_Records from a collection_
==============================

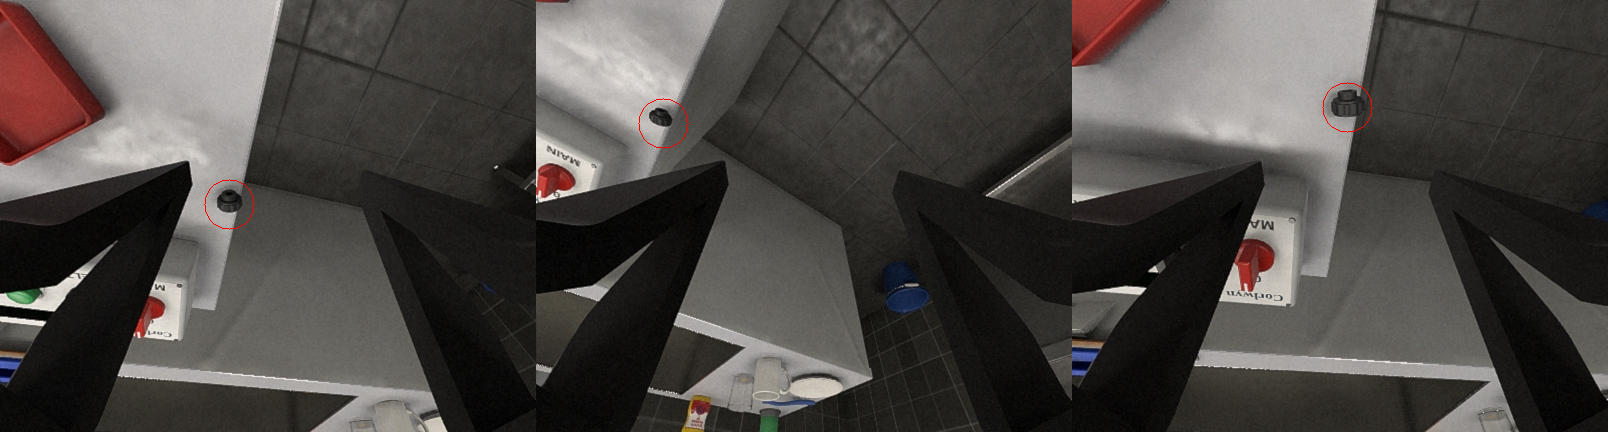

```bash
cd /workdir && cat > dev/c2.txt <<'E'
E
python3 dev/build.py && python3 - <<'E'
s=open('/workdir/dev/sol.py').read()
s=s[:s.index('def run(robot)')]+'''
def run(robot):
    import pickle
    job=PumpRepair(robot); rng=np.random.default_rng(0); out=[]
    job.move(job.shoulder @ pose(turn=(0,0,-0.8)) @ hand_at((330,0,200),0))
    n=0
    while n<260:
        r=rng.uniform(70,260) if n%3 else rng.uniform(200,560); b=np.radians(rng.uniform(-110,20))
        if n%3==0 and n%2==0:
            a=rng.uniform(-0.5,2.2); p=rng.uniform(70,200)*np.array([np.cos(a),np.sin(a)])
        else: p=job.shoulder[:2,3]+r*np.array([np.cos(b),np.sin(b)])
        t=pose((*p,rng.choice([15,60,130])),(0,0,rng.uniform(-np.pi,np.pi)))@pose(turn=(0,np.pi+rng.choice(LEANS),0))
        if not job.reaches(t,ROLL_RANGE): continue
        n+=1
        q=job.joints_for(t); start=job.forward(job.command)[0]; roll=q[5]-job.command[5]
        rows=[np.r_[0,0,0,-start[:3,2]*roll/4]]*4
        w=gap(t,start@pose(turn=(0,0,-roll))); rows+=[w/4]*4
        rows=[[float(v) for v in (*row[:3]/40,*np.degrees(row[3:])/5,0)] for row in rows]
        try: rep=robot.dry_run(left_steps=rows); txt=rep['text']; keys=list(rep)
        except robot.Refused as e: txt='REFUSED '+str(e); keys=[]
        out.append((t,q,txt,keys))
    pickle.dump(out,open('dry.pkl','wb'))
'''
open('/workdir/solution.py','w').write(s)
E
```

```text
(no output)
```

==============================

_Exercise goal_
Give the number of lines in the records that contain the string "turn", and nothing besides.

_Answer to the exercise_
3